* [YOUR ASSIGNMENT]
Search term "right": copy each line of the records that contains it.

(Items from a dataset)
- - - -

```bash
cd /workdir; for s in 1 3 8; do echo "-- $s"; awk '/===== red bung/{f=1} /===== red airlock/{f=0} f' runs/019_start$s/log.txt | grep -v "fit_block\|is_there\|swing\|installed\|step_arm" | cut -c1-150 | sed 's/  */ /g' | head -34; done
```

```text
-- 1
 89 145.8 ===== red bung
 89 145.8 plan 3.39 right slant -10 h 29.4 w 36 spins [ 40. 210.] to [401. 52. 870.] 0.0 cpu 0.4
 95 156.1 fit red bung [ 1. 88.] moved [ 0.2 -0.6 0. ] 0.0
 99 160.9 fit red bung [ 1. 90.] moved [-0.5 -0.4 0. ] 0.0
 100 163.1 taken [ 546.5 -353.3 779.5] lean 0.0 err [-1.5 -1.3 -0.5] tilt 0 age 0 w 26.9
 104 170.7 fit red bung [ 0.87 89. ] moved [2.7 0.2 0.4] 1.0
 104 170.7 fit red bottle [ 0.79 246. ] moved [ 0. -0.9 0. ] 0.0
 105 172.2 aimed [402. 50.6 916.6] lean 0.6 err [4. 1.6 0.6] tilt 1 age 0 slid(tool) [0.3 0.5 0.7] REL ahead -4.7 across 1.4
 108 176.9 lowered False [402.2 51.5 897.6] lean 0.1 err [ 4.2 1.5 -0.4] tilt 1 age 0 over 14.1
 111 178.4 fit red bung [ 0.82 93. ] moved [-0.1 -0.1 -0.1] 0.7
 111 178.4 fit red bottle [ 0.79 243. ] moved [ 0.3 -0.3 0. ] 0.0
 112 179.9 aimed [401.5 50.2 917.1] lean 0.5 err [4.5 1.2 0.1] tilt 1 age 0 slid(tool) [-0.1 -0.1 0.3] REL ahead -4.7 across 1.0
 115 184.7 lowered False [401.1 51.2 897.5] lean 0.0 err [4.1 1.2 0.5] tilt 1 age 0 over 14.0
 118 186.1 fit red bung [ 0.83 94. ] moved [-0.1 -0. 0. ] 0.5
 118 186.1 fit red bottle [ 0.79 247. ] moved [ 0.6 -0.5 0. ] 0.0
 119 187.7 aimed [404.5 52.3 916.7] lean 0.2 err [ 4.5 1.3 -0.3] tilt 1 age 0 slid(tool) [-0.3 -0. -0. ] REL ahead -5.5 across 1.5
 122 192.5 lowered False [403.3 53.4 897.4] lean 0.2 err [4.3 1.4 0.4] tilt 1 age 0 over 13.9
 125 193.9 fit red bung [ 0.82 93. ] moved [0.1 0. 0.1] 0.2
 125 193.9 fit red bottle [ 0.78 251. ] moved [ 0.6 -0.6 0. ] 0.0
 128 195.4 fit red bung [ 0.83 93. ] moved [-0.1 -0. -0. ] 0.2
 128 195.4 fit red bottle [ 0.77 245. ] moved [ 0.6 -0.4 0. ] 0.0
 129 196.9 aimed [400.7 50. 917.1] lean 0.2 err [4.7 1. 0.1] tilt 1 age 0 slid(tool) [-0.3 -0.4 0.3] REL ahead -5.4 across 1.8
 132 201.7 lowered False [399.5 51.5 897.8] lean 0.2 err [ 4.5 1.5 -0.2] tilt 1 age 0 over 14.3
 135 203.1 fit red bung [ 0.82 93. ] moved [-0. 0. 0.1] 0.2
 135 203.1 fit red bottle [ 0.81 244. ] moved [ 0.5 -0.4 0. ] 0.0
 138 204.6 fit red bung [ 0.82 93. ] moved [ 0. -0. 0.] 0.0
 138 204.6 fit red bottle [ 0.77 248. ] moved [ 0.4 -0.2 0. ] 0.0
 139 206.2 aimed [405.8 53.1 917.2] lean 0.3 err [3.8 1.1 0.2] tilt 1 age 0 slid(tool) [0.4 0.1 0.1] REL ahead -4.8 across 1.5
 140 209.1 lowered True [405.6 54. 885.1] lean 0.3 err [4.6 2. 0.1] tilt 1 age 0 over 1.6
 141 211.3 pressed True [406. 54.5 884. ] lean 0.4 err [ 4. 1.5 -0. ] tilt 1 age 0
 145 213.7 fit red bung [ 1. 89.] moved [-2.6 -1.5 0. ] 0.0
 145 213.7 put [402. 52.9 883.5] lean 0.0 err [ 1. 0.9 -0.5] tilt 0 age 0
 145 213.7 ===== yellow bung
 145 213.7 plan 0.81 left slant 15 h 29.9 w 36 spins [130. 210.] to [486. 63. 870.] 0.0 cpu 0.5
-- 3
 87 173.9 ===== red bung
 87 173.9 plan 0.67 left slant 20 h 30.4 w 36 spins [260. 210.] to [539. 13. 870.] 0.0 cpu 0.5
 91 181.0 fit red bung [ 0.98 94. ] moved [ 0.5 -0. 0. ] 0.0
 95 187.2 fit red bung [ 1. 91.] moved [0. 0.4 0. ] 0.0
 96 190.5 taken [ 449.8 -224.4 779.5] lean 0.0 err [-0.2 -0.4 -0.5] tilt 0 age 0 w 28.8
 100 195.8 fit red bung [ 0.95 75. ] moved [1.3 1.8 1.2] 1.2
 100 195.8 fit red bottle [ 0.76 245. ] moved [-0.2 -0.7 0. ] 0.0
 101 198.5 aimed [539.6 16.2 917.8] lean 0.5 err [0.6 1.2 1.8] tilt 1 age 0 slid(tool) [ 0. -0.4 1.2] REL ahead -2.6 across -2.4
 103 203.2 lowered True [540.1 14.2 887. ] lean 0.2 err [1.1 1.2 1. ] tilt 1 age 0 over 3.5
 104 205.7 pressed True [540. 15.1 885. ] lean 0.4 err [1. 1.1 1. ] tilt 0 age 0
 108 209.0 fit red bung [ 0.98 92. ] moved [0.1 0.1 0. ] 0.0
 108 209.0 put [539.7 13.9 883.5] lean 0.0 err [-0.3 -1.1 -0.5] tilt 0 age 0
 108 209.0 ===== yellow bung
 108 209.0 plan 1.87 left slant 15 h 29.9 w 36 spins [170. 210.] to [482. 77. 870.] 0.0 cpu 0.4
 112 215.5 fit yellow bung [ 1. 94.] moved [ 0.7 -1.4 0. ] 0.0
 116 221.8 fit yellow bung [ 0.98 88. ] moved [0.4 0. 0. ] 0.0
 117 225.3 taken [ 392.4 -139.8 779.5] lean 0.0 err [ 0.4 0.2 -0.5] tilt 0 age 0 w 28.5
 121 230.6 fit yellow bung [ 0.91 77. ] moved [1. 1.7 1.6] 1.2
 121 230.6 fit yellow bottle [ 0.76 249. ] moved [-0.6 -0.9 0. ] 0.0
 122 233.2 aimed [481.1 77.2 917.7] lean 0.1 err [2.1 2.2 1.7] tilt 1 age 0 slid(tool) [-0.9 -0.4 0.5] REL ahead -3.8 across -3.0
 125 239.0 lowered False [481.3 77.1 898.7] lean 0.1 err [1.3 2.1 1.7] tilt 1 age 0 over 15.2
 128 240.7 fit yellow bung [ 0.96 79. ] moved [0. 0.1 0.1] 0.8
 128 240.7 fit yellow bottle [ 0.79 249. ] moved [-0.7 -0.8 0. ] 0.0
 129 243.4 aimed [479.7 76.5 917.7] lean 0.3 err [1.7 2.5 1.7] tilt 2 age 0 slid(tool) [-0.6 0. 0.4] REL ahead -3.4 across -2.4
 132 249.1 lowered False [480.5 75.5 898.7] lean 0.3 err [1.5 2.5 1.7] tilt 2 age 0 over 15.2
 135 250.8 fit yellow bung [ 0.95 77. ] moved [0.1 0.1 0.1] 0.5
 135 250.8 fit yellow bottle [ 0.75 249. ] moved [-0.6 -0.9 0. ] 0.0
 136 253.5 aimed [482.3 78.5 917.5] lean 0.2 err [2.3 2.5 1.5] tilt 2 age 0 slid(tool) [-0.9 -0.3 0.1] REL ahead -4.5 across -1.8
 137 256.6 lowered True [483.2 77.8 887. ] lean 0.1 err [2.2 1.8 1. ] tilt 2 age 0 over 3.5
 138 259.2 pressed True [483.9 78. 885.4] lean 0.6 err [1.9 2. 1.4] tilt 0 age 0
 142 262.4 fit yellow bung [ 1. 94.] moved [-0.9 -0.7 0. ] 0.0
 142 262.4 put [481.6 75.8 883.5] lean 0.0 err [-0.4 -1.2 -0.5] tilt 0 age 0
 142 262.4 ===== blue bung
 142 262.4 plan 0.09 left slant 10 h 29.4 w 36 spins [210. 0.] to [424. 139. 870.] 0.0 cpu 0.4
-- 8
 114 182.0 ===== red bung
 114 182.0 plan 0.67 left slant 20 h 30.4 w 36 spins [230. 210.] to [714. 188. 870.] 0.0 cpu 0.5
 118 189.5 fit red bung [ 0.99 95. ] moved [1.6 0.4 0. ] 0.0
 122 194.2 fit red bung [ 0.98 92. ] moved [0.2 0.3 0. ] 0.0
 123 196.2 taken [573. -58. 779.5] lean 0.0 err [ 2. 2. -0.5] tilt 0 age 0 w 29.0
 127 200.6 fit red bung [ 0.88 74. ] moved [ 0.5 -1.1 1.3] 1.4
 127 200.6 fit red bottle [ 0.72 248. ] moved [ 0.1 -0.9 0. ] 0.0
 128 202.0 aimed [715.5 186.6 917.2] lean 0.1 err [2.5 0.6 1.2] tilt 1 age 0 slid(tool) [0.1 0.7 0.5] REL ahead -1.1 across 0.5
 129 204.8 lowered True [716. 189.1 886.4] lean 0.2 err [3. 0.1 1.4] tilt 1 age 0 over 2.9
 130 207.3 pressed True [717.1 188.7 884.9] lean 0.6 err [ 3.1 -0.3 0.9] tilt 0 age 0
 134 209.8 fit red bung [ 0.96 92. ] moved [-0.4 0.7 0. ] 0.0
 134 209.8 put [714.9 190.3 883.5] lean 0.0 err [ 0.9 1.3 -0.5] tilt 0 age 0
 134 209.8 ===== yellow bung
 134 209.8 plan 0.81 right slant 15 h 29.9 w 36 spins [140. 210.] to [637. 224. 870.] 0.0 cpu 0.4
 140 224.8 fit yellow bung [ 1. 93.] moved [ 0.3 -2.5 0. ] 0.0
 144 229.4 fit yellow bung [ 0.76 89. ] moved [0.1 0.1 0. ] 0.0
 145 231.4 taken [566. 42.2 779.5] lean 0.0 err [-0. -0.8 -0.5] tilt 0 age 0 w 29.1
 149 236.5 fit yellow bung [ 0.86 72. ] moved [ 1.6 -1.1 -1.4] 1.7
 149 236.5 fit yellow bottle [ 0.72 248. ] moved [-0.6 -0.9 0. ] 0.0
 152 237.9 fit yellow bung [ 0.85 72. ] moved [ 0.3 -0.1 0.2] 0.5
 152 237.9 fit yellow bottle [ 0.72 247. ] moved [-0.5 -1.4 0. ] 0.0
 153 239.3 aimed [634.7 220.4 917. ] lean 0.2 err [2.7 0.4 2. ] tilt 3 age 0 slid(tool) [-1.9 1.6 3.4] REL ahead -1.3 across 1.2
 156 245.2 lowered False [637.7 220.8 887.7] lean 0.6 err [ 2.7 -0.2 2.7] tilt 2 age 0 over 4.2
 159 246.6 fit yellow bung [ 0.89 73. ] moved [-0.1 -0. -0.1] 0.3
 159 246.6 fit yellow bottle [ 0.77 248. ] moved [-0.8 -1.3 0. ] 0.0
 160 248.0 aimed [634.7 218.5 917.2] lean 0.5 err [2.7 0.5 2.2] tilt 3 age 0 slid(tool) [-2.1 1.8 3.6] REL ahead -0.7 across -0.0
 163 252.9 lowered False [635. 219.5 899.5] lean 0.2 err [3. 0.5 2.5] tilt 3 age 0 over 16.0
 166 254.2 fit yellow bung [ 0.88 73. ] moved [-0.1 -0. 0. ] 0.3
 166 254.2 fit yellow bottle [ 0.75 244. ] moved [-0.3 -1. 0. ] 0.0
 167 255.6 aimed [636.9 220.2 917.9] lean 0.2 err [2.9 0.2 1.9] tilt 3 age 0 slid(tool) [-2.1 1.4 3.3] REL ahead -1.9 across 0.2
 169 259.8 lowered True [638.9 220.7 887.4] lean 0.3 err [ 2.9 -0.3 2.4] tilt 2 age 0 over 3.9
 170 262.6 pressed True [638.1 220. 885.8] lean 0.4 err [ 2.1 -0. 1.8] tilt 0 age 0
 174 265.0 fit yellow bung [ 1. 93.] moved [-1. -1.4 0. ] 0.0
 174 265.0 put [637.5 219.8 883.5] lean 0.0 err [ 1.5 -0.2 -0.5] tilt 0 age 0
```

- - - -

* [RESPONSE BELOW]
 89 145.8 plan 3.39 right slant -10 h 29.4 w 36 spins [ 40. 210.] to [401. 52. 870.] 0.0 cpu 0.4
 134 209.8 plan 0.81 right slant 15 h 29.9 w 36 spins [140. 210.] to [637. 224. 870.] 0.0 cpu 0.4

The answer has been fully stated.